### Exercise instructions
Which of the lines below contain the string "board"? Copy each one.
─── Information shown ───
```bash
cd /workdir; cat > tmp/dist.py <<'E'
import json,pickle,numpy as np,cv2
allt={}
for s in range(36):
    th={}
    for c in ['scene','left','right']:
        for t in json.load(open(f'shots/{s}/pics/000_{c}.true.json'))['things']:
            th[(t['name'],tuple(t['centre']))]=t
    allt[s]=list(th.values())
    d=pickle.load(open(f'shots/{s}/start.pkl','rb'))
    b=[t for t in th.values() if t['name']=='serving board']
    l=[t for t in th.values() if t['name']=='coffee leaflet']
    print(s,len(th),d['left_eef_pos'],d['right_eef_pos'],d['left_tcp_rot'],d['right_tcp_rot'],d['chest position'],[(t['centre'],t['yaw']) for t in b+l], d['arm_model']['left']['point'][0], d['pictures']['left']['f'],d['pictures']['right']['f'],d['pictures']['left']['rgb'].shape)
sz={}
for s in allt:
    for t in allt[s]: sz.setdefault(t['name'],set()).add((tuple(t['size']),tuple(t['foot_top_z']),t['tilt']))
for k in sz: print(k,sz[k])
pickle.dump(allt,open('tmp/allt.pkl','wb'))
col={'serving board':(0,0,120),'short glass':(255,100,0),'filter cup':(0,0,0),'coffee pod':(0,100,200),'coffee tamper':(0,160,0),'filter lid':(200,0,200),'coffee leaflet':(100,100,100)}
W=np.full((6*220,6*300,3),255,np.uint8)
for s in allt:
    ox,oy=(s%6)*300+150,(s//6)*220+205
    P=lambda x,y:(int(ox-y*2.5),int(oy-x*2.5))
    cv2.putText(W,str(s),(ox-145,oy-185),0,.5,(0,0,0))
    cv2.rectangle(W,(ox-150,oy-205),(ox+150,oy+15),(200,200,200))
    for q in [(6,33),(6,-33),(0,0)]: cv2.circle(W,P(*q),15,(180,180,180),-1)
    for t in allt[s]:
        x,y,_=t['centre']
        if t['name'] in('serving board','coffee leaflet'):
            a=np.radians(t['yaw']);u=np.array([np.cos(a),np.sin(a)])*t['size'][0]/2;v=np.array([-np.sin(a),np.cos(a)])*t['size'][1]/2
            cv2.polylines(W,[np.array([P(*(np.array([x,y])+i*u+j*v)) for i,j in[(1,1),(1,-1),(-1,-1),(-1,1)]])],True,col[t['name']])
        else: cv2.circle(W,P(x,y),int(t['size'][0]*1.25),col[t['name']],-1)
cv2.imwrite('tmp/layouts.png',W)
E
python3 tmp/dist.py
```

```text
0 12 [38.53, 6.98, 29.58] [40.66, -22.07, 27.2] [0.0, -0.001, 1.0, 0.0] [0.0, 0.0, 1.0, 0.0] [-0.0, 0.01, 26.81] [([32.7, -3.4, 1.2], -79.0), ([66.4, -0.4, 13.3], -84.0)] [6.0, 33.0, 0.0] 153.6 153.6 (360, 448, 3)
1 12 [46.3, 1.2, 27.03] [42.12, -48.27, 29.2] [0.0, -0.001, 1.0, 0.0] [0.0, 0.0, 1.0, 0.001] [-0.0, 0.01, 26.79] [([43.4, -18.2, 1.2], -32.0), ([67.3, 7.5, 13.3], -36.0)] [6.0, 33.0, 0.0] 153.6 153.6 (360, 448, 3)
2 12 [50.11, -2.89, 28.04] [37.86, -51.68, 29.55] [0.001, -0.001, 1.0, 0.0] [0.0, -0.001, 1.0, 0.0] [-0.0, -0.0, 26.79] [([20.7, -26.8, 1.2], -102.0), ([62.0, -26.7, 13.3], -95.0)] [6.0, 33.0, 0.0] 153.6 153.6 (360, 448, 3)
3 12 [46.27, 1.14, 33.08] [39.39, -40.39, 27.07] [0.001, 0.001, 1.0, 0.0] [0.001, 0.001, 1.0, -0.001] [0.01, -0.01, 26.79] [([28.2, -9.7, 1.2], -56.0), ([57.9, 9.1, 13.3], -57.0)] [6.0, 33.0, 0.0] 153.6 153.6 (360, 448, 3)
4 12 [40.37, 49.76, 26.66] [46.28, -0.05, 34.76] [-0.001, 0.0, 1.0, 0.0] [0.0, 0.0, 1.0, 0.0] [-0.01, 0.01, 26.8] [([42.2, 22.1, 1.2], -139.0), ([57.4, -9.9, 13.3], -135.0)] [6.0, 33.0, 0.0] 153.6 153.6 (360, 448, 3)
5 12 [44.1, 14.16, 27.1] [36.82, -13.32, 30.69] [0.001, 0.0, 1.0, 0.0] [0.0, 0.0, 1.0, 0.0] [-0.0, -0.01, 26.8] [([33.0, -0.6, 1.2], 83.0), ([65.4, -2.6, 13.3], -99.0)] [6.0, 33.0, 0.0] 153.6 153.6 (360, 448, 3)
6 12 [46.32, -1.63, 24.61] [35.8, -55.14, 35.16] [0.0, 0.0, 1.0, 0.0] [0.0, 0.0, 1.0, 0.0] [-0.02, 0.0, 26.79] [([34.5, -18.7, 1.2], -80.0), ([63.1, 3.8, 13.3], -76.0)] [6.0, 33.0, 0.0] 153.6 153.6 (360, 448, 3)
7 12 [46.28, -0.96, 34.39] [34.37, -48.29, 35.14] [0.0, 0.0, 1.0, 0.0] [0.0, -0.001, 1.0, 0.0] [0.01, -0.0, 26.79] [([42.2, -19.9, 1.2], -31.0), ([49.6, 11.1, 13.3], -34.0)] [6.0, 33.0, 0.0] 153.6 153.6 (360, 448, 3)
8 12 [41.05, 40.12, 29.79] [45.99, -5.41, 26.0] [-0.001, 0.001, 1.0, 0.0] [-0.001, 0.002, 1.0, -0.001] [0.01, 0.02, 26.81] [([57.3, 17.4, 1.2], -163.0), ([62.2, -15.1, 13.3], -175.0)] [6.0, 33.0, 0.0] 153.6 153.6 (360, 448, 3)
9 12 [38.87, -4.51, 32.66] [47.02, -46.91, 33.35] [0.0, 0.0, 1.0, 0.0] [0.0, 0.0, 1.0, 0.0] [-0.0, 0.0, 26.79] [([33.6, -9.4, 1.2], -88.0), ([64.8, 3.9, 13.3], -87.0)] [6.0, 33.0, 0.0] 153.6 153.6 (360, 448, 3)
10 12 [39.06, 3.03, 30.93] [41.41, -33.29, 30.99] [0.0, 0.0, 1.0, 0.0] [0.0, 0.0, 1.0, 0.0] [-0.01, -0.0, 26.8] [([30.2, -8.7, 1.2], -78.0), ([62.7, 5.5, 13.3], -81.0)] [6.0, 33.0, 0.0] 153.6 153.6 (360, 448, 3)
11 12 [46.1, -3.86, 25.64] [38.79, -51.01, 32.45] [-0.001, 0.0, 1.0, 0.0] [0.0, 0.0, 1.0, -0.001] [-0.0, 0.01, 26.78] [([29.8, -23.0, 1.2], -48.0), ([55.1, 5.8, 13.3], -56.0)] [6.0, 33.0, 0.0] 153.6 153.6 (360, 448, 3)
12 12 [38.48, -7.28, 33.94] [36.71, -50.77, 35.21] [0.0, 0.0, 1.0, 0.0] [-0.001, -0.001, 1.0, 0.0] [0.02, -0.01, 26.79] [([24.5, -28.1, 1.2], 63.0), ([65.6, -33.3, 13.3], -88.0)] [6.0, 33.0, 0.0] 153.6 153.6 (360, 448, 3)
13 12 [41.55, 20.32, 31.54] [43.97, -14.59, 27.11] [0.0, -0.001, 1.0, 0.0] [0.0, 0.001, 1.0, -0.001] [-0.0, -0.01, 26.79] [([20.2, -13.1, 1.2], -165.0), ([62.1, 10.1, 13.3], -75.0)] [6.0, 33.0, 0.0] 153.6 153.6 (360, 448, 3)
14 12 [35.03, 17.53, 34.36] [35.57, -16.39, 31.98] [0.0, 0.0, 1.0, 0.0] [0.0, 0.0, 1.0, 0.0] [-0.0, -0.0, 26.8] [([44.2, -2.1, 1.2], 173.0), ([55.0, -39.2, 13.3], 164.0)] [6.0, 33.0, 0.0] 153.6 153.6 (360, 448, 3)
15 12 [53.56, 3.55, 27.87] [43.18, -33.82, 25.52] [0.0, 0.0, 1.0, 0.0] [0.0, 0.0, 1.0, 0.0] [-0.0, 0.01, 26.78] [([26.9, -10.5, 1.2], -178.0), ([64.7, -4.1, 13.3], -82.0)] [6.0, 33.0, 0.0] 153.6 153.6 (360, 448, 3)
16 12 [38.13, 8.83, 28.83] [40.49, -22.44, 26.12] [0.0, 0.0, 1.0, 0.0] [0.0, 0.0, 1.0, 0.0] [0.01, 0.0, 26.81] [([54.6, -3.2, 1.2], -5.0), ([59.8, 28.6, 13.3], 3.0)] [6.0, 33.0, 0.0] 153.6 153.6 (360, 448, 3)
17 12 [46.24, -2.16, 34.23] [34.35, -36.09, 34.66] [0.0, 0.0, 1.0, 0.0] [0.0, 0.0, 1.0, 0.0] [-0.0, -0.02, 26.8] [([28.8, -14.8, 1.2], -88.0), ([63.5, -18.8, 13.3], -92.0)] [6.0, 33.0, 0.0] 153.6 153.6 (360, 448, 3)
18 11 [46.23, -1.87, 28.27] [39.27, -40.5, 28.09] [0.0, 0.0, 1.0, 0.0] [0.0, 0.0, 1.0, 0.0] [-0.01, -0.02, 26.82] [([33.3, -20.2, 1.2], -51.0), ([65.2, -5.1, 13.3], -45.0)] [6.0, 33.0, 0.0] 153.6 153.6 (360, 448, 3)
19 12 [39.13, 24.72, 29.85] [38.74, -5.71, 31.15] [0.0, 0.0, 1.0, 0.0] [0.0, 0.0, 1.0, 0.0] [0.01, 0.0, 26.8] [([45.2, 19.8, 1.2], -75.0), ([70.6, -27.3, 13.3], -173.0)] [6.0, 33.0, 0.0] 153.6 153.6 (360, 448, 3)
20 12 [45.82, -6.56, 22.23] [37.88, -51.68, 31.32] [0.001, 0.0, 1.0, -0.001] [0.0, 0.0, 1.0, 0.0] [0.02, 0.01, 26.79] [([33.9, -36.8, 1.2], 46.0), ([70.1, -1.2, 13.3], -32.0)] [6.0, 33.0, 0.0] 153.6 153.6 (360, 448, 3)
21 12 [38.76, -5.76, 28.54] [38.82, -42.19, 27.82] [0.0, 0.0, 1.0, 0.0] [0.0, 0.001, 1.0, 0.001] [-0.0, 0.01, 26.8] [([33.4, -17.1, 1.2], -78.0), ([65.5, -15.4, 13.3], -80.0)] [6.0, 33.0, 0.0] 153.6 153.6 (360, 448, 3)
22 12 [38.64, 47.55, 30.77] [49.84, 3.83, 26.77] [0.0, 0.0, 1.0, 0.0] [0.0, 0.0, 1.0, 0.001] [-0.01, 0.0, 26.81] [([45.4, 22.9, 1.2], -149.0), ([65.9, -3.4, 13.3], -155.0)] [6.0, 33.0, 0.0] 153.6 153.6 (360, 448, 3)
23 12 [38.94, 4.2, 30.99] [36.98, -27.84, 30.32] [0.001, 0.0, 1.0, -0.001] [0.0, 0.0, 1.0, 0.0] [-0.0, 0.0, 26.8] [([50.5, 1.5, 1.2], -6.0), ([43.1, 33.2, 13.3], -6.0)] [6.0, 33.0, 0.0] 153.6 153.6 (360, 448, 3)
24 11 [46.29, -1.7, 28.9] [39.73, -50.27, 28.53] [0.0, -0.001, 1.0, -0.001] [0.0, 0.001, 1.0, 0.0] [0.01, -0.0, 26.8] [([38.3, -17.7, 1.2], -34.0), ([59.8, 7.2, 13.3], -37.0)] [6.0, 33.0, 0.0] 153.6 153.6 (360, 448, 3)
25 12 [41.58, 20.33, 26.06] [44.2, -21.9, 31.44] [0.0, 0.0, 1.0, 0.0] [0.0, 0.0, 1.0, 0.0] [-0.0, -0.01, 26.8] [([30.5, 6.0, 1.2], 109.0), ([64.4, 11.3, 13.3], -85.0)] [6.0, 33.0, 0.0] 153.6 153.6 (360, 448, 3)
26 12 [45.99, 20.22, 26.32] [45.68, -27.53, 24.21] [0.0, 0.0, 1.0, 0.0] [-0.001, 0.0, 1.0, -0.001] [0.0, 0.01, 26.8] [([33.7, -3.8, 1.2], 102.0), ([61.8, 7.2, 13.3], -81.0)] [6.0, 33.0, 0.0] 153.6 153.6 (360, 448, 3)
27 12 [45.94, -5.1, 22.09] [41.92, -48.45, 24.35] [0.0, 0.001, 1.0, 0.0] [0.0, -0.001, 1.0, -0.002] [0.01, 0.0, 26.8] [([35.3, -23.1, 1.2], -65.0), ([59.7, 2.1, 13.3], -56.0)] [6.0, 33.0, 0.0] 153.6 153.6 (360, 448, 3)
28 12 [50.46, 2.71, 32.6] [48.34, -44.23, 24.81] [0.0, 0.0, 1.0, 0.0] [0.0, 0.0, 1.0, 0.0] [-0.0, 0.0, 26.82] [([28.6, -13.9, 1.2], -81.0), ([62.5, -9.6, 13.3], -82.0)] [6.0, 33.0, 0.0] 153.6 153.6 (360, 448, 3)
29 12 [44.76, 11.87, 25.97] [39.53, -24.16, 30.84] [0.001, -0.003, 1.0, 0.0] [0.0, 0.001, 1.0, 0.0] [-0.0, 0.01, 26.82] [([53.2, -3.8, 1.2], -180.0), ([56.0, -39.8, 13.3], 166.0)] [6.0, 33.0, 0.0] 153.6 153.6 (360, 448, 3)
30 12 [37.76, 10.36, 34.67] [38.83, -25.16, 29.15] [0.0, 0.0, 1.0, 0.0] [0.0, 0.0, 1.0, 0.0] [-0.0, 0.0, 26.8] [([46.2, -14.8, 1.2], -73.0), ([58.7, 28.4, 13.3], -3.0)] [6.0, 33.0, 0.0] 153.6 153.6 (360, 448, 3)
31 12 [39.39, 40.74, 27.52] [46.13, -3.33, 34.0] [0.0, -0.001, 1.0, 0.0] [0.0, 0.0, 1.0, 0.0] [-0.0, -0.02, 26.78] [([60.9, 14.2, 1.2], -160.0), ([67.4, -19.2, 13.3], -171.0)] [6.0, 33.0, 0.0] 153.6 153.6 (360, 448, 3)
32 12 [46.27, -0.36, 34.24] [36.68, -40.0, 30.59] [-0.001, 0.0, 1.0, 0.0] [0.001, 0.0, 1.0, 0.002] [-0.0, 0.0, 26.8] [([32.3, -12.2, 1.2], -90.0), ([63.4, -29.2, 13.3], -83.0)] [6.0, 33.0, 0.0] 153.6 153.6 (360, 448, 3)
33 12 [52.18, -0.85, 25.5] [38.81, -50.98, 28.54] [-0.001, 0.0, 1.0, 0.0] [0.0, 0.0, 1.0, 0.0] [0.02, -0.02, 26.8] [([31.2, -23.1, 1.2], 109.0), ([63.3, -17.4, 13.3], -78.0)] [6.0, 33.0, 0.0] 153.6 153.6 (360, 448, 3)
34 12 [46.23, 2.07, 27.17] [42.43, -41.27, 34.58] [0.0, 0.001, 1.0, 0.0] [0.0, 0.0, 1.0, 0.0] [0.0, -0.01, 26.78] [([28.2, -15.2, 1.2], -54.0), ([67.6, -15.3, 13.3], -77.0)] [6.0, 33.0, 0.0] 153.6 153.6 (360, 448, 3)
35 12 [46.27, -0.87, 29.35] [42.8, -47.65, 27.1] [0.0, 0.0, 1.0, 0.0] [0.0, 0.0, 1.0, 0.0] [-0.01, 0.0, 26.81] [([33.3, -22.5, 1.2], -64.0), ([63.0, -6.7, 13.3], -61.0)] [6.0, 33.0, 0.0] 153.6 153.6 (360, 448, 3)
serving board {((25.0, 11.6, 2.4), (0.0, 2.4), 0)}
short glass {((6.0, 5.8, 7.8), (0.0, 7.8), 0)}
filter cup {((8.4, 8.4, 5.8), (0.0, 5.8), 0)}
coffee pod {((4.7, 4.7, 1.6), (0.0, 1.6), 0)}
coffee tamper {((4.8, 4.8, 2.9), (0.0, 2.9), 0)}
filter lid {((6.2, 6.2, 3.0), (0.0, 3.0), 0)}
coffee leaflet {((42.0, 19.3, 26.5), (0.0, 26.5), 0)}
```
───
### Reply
    b=[t for t in th.values() if t['name']=='serving board']
col={'serving board':(0,0,120),'short glass':(255,100,0),'filter cup':(0,0,0),'coffee pod':(0,100,200),'coffee tamper':(0,160,0),'filter lid':(200,0,200),'coffee leaflet':(100,100,100)}
        if t['name'] in('serving board','coffee leaflet'):
serving board {((25.0, 11.6, 2.4), (0.0, 2.4), 0)}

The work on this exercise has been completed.